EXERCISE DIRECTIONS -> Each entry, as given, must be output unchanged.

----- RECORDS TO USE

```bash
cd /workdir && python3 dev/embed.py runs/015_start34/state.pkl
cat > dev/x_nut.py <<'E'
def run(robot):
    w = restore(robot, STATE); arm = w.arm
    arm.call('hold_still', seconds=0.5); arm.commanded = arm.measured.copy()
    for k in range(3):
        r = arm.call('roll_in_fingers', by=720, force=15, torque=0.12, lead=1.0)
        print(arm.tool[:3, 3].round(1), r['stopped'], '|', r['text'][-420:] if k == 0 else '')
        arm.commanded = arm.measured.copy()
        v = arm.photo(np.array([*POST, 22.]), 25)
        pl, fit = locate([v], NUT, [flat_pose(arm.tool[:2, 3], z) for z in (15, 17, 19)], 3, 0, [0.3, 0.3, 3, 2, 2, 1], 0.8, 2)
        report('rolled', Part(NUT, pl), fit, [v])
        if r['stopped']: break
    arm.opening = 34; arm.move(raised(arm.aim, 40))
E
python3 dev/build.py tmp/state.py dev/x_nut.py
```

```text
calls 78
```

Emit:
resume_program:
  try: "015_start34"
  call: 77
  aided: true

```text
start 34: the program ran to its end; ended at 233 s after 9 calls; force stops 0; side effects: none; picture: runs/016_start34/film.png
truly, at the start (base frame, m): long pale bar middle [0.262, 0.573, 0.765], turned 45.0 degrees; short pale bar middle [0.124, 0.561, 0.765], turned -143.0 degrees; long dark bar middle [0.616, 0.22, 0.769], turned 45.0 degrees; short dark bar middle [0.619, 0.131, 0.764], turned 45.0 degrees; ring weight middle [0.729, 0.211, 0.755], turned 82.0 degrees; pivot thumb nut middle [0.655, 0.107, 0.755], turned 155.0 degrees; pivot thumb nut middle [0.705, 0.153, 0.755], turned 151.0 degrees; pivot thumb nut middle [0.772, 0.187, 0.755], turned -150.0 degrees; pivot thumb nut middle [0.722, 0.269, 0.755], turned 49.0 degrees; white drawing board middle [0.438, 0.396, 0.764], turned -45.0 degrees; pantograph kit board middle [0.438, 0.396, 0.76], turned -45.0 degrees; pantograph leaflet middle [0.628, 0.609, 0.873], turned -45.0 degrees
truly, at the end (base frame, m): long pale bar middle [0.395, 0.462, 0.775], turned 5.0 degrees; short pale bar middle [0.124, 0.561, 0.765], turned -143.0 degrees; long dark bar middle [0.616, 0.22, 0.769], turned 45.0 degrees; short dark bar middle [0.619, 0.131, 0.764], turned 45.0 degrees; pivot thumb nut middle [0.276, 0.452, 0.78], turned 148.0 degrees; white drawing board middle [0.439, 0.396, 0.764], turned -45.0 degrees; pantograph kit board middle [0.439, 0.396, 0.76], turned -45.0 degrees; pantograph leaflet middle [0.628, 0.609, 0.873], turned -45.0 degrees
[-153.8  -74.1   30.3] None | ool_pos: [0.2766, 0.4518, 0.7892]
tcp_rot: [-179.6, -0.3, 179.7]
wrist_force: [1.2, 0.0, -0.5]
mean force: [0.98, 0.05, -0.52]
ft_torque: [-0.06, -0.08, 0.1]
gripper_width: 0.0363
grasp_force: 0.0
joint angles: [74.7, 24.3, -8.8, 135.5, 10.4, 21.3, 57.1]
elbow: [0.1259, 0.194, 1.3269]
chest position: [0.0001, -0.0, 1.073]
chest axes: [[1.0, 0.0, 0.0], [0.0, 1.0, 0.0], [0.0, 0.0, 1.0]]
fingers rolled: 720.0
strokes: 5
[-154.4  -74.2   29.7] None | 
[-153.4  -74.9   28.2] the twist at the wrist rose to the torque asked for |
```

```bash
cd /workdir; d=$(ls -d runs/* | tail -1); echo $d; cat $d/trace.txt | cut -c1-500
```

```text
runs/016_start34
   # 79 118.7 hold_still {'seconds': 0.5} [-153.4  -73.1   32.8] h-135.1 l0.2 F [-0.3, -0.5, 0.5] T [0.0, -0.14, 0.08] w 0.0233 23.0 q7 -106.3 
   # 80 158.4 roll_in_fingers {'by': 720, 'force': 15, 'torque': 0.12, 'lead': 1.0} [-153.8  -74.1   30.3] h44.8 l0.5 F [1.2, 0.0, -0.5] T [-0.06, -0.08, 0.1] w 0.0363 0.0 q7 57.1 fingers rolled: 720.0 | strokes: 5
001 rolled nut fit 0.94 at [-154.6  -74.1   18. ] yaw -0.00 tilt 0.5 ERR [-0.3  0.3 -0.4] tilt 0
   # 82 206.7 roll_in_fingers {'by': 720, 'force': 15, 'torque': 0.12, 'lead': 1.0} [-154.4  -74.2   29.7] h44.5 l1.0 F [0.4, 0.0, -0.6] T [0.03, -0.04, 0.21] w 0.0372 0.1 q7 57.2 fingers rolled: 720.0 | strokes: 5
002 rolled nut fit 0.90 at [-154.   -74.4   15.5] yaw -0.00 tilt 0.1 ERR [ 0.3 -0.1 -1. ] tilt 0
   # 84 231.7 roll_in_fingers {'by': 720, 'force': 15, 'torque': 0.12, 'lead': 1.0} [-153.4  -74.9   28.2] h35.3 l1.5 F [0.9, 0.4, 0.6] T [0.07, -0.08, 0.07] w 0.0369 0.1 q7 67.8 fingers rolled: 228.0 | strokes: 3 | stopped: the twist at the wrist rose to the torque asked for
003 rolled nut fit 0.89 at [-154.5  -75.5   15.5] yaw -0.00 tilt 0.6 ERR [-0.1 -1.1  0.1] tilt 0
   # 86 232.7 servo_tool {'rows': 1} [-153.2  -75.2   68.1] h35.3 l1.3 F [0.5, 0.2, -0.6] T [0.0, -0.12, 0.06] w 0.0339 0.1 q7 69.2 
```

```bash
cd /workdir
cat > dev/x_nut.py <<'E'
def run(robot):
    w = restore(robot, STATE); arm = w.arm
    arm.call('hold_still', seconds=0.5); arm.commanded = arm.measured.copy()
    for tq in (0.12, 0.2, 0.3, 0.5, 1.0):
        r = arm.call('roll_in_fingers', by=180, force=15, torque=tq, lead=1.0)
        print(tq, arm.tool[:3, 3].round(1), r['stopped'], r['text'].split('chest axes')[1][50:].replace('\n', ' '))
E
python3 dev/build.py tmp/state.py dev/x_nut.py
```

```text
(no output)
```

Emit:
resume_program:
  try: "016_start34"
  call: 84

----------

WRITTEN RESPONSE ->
```bash
cd /workdir && python3 dev/embed.py runs/015_start34/state.pkl
cat > dev/x_nut.py <<'E'
def run(robot):
    w = restore(robot, STATE); arm = w.arm
    arm.call('hold_still', seconds=0.5); arm.commanded = arm.measured.copy()
    for k in range(3):
        r = arm.call('roll_in_fingers', by=720, force=15, torque=0.12, lead=1.0)
        print(arm.tool[:3, 3].round(1), r['stopped'], '|', r['text'][-420:] if k == 0 else '')
        arm.commanded = arm.measured.copy()
        v = arm.photo(np.array([*POST, 22.]), 25)
        pl, fit = locate([v], NUT, [flat_pose(arm.tool[:2, 3], z) for z in (15, 17, 19)], 3, 0, [0.3, 0.3, 3, 2, 2, 1], 0.8, 2)
        report('rolled', Part(NUT, pl), fit, [v])
        if r['stopped']: break
    arm.opening = 34; arm.move(raised(arm.aim, 40))
E
python3 dev/build.py tmp/state.py dev/x_nut.py
```

```text
calls 78
```

Emit:
resume_program:
  try: "015_start34"
  call: 77
  aided: true

```text
start 34: the program ran to its end; ended at 233 s after 9 calls; force stops 0; side effects: none; picture: runs/016_start34/film.png
truly, at the start (base frame, m): long pale bar middle [0.262, 0.573, 0.765], turned 45.0 degrees; short pale bar middle [0.124, 0.561, 0.765], turned -143.0 degrees; long dark bar middle [0.616, 0.22, 0.769], turned 45.0 degrees; short dark bar middle [0.619, 0.131, 0.764], turned 45.0 degrees; ring weight middle [0.729, 0.211, 0.755], turned 82.0 degrees; pivot thumb nut middle [0.655, 0.107, 0.755], turned 155.0 degrees; pivot thumb nut middle [0.705, 0.153, 0.755], turned 151.0 degrees; pivot thumb nut middle [0.772, 0.187, 0.755], turned -150.0 degrees; pivot thumb nut middle [0.722, 0.269, 0.755], turned 49.0 degrees; white drawing board middle [0.438, 0.396, 0.764], turned -45.0 degrees; pantograph kit board middle [0.438, 0.396, 0.76], turned -45.0 degrees; pantograph leaflet middle [0.628, 0.609, 0.873], turned -45.0 degrees
truly, at the end (base frame, m): long pale bar middle [0.395, 0.462, 0.775], turned 5.0 degrees; short pale bar middle [0.124, 0.561, 0.765], turned -143.0 degrees; long dark bar middle [0.616, 0.22, 0.769], turned 45.0 degrees; short dark bar middle [0.619, 0.131, 0.764], turned 45.0 degrees; pivot thumb nut middle [0.276, 0.452, 0.78], turned 148.0 degrees; white drawing board middle [0.439, 0.396, 0.764], turned -45.0 degrees; pantograph kit board middle [0.439, 0.396, 0.76], turned -45.0 degrees; pantograph leaflet middle [0.628, 0.609, 0.873], turned -45.0 degrees
[-153.8  -74.1   30.3] None | ool_pos: [0.2766, 0.4518, 0.7892]
tcp_rot: [-179.6, -0.3, 179.7]
wrist_force: [1.2, 0.0, -0.5]
mean force: [0.98, 0.05, -0.52]
ft_torque: [-0.06, -0.08, 0.1]
gripper_width: 0.0363
grasp_force: 0.0
joint angles: [74.7, 24.3, -8.8, 135.5, 10.4, 21.3, 57.1]
elbow: [0.1259, 0.194, 1.3269]
chest position: [0.0001, -0.0, 1.073]
chest axes: [[1.0, 0.0, 0.0], [0.0, 1.0, 0.0], [0.0, 0.0, 1.0]]
fingers rolled: 720.0
strokes: 5
[-154.4  -74.2   29.7] None | 
[-153.4  -74.9   28.2] the twist at the wrist rose to the torque asked for |
```

```bash
cd /workdir; d=$(ls -d runs/* | tail -1); echo $d; cat $d/trace.txt | cut -c1-500
```

```text
runs/016_start34
   # 79 118.7 hold_still {'seconds': 0.5} [-153.4  -73.1   32.8] h-135.1 l0.2 F [-0.3, -0.5, 0.5] T [0.0, -0.14, 0.08] w 0.0233 23.0 q7 -106.3 
   # 80 158.4 roll_in_fingers {'by': 720, 'force': 15, 'torque': 0.12, 'lead': 1.0} [-153.8  -74.1   30.3] h44.8 l0.5 F [1.2, 0.0, -0.5] T [-0.06, -0.08, 0.1] w 0.0363 0.0 q7 57.1 fingers rolled: 720.0 | strokes: 5
001 rolled nut fit 0.94 at [-154.6  -74.1   18. ] yaw -0.00 tilt 0.5 ERR [-0.3  0.3 -0.4] tilt 0
   # 82 206.7 roll_in_fingers {'by': 720, 'force': 15, 'torque': 0.12, 'lead': 1.0} [-154.4  -74.2   29.7] h44.5 l1.0 F [0.4, 0.0, -0.6] T [0.03, -0.04, 0.21] w 0.0372 0.1 q7 57.2 fingers rolled: 720.0 | strokes: 5
002 rolled nut fit 0.90 at [-154.   -74.4   15.5] yaw -0.00 tilt 0.1 ERR [ 0.3 -0.1 -1. ] tilt 0
   # 84 231.7 roll_in_fingers {'by': 720, 'force': 15, 'torque': 0.12, 'lead': 1.0} [-153.4  -74.9   28.2] h35.3 l1.5 F [0.9, 0.4, 0.6] T [0.07, -0.08, 0.07] w 0.0369 0.1 q7 67.8 fingers rolled: 228.0 | strokes: 3 | stopped: the twist at the wrist rose to the torque asked for
003 rolled nut fit 0.89 at [-154.5  -75.5   15.5] yaw -0.00 tilt 0.6 ERR [-0.1 -1.1  0.1] tilt 0
   # 86 232.7 servo_tool {'rows': 1} [-153.2  -75.2   68.1] h35.3 l1.3 F [0.5, 0.2, -0.6] T [0.0, -0.12, 0.06] w 0.0339 0.1 q7 69.2 
```

```bash
cd /workdir
cat > dev/x_nut.py <<'E'
def run(robot):
    w = restore(robot, STATE); arm = w.arm
    arm.call('hold_still', seconds=0.5); arm.commanded = arm.measured.copy()
    for tq in (0.12, 0.2, 0.3, 0.5, 1.0):
        r = arm.call('roll_in_fingers', by=180, force=15, torque=tq, lead=1.0)
        print(tq, arm.tool[:3, 3].round(1), r['stopped'], r['text'].split('chest axes')[1][50:].replace('\n', ' '))
E
python3 dev/build.py tmp/state.py dev/x_nut.py
```

```text
(no output)
```

Emit:
resume_program:
  try: "016_start34"
  call: 84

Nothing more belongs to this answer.